Rhododendron spinuliferum grows as an evergreen shub 0.5 to 3.5 m high. It has delicate oval or lanceolate (spear-shaped) leaves 3 to 10.5 cm long by 1.8 to 3.8 cm wide, with cuneate (wedge-shaped) bases and pointed tips. The red tube-shaped flowers appear from February to June. These tubular corollas and tapered ends are unusual for the genus.

==Taxonomy==
French botanist Adrien René Franchet described Rhododendron spinuliferum in 1895. Two subspecies are recognised. Within the genus Rhododendron, it lies in the subgenus Rhododendron and section Rhododendron. Analysis of its DNA shows it is most closely related to R. triflorum, the two sister species having R. keiskei as the next closest relative. However, the section appears to be polyphyletic, with these species early offshoots of the section Vireya.

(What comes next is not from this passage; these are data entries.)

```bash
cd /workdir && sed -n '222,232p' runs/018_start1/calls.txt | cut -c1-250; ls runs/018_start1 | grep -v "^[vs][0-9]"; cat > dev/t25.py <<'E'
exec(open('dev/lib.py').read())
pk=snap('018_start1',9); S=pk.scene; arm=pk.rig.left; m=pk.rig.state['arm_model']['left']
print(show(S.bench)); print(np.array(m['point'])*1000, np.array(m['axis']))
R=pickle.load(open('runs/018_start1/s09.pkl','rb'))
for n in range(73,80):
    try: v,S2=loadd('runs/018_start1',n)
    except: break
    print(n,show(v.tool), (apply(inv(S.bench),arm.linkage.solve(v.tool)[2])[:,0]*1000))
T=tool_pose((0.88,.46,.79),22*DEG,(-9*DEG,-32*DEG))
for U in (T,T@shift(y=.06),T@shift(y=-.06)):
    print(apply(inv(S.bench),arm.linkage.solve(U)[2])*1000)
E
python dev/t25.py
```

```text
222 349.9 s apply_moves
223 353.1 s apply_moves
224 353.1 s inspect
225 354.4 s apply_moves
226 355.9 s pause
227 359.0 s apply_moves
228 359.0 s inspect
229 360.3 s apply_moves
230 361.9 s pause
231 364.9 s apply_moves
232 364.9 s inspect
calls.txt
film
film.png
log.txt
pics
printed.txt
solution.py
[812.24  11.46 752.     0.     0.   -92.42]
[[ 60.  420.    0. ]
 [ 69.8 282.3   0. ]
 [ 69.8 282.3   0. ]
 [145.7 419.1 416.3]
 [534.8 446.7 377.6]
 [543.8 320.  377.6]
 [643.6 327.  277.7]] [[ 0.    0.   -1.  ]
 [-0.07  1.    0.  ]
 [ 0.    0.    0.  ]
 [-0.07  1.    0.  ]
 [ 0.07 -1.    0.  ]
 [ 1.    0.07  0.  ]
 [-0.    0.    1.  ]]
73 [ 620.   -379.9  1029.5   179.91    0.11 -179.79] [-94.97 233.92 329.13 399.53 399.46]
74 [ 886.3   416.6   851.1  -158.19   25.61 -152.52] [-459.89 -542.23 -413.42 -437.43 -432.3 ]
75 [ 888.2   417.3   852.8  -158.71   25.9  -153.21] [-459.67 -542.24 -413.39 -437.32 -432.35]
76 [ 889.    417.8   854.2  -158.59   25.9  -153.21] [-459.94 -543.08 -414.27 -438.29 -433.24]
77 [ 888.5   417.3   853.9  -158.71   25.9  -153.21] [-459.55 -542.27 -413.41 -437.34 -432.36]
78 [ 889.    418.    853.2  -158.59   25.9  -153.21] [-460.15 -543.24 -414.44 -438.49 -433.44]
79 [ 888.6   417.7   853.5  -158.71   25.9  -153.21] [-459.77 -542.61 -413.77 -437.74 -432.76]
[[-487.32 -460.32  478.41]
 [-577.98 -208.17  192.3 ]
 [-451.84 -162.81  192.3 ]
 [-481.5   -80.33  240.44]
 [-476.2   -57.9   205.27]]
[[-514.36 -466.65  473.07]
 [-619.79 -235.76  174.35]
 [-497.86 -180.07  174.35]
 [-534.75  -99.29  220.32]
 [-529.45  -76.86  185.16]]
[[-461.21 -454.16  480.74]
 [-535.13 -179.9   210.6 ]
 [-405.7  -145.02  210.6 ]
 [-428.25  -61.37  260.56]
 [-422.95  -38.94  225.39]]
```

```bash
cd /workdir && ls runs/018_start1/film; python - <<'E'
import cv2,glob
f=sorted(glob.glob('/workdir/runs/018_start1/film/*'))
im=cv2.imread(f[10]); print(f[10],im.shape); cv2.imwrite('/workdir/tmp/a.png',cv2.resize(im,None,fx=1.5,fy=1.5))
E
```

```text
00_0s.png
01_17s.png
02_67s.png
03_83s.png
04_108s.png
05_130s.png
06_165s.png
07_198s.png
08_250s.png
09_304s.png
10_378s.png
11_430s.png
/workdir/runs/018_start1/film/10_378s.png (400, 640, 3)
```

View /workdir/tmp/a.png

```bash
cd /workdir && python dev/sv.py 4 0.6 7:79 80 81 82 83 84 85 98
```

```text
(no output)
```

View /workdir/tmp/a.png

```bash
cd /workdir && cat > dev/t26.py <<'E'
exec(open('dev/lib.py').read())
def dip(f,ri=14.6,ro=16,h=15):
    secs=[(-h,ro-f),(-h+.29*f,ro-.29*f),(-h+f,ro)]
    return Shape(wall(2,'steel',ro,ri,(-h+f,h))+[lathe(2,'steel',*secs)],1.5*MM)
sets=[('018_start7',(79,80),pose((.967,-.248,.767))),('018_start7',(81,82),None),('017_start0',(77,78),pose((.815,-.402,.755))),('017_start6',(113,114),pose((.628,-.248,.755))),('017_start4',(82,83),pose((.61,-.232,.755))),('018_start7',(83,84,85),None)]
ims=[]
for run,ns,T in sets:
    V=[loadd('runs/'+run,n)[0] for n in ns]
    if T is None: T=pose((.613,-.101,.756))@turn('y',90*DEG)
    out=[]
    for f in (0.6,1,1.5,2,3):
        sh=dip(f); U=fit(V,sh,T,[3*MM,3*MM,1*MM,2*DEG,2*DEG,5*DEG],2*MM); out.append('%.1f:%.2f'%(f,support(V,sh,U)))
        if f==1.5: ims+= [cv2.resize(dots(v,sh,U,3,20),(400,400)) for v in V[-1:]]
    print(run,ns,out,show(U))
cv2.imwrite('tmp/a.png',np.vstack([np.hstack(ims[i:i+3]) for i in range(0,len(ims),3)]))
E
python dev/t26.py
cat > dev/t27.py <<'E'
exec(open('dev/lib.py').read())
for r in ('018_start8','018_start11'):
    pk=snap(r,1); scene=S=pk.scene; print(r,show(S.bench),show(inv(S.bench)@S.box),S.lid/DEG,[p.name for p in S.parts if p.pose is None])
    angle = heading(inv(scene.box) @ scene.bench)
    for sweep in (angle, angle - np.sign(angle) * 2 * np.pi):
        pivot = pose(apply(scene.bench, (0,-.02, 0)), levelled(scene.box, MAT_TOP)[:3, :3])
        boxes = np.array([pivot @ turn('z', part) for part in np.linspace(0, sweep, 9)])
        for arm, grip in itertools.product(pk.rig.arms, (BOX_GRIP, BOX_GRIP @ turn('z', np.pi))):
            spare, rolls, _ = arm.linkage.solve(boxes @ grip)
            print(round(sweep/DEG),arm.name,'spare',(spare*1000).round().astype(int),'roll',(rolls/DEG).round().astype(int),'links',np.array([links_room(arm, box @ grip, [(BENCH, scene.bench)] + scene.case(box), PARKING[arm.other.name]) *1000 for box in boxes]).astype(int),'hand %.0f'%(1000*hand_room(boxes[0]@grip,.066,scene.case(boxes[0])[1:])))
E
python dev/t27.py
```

==Distribution and habitat==
The range is southwestern Sichuan and northeastern to western Yunnan at altitudes ranging from 1900 to 2500 m, in coniferous forests with Keteleeria, or mixed conifer and deciduous forest with oak (Quercus), in shaded areas and thickets.

==Cultivation and uses==
In cultivation, Rhododendron spinuliferum grows best in acidic soils of pH 4–6 with a shady aspect and significant organic material in the soil, although excess shade will result in few flowers and leggy habit. Readily propagated by seed or cuttings, it flowers in four to five years from seed.

Hybrid cultivars derived from this species include:
- Rhododendron 'Crossbill' (spinuliferum × lutescens)
- Rhododendron 'Seta' A.M. (spinuliferum × moupinense)
- Rhododendron 'Spinulosum'

===Chinese traditional medicine===
Rhododendron spinuliferum has been used in Chinese traditional medicine to remove phlegm and treat asthma.